Columnists

To test the wild and dark and cold

Audi doesn't want to go outside.

I don't blame her, what was rain a few minutes ago has turned to hissing nibs of ice, the size of cupcake sprinkles. The deck, and the lawn beyond it, is whitening.

She tentatively sticks her snout through the dog door, then snaps it back. Once. Twice. She looks at us, her glassy black eyes impenetrable but probably pleading.

Go on, I say, as though she can understand my instructions. (She can.)

She walks away, for a moment, picks up her stuffed purple dragon. She shakes it twice. She sets it down. She looks at me. I nod.

Dublin zips purposefully through the dog door, out onto the back deck, down the pier-like straightaway and into the yard. Because I am a gentleman, I don't watch, but it doesn't take long. She skims back toward the house, a flash of black and champagne, her mouth set joyful, a Jordanesque tongue waving like a rhythmic gymnast's ribbon.

Without breaking stride Dublin makes the 90-degree cut through the dog door and into the sunroom, the rubber flap swinging like the half-doors in a cowboy movie saloon. She dances over to me, rears a little and strikes me with a demanding paw.

Good girl, I say, and scratch her ear.

She prances away and hops onto the ottoman, then into the lap of its matching chair. Audi follows her with her head, then searches my face.

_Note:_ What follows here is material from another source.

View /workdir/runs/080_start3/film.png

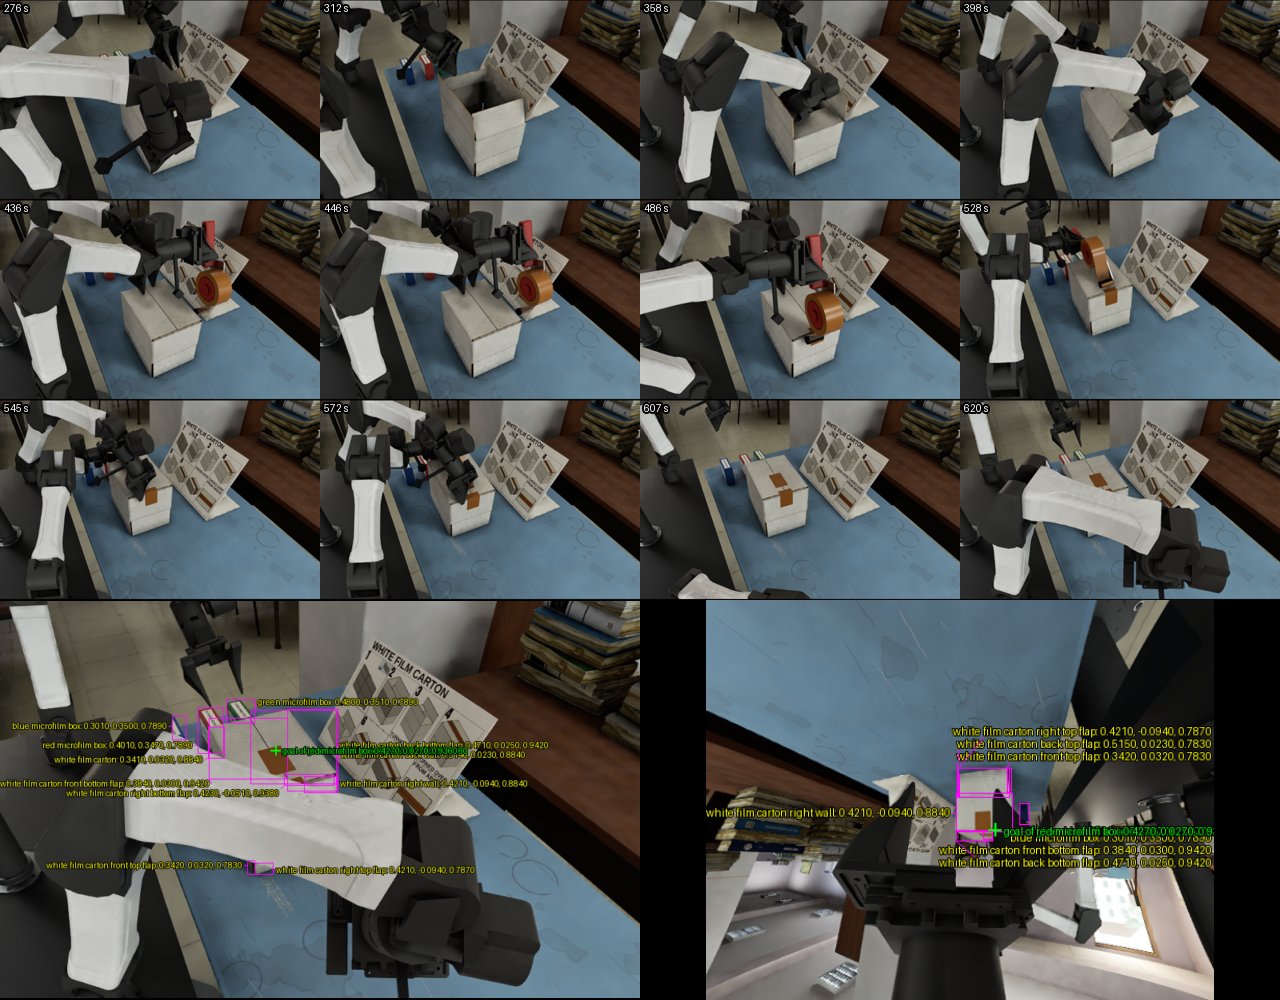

Dub did it, I say, you can do it too.

Audi picks up her dragon and trit-trots into the other room. She hops up on the chaise lounge and looks out at the front yard through the picture window. It's winter out there too.

I open up the back door and step outside for a moment. It's cold, but not that cold. Yet there's a mean quality to the air, a knifing iciness. I have a class in the morning I won't be teaching. Karen has a class this evening she won't be going to. Far off there's the bass rustle of thunder. I'm searching the tree limbs--so far nothing is sticking to them.

I step back inside.

Karen is reading her page proofs, her laptop open, a red pen poised above an ink-tracked field. Looking across the table we use as a desk (wi-fi has liberated me from the office on the other side of the house) I can see her concentrating. She can feel me watching her I think, she reads me a snatch of a letter to the editor. All the columnists are in, except me, she says, but there's no pressure implied. Deadline is still a ways off. She might be more concerned if she knew I had just started over, dumped everything I had written (in a mild frenzy, to tell the truth, we knew the weather was coming and wanted to get the car home before the roads froze) earlier today to write what I'm writing now.

Which is maybe a column about how to be happy, even when you might be able to make a case for misery.

I do not handle this stuff as well as I should. I have things to do, errands to run. I have Karen's birthday gift to secure, something at the FedEx office for which I must sign, a couple of deadlines yet to meet. My head spins and sometimes I have trouble sleeping for all the insignificant details I keep rolling around. I need a week of sunshine, a chance to hit the new irons, to work out to exhaustion. I want to peel a sweaty T-shirt off my back. But I have to understand there are things I cannot control.

I have to understand that I am not responsible for the way the world wobbles and halts. The sun will come out, tomorrow, bet your bottom dollar, and if it doesn't, we will have to deal with all those bleak disruptions then.

Paris has settled onto the leather sofa behind me. I hear her nestling, her paws pushing and tugging on the blanket we leave there, fitting herself into a compact curl. She is the color of cafe au lait, with soft ears edged in brown and golden eyes that make her look wise and beatific, a little Shvan who regards us mostly with kind pity.

Have you been outside, Paris? I ask.

She doesn't answer.

I think it has stopped, Karen says.

I crack the door. It hasn't.

We can hear the train running down by the river, a long sigh that eventually is subsumed by the steady lowing of the wind. A few notes from a wind chime break in now and then, and occasionally there's a metallic flutter from the metal basket that serves as our mailbox.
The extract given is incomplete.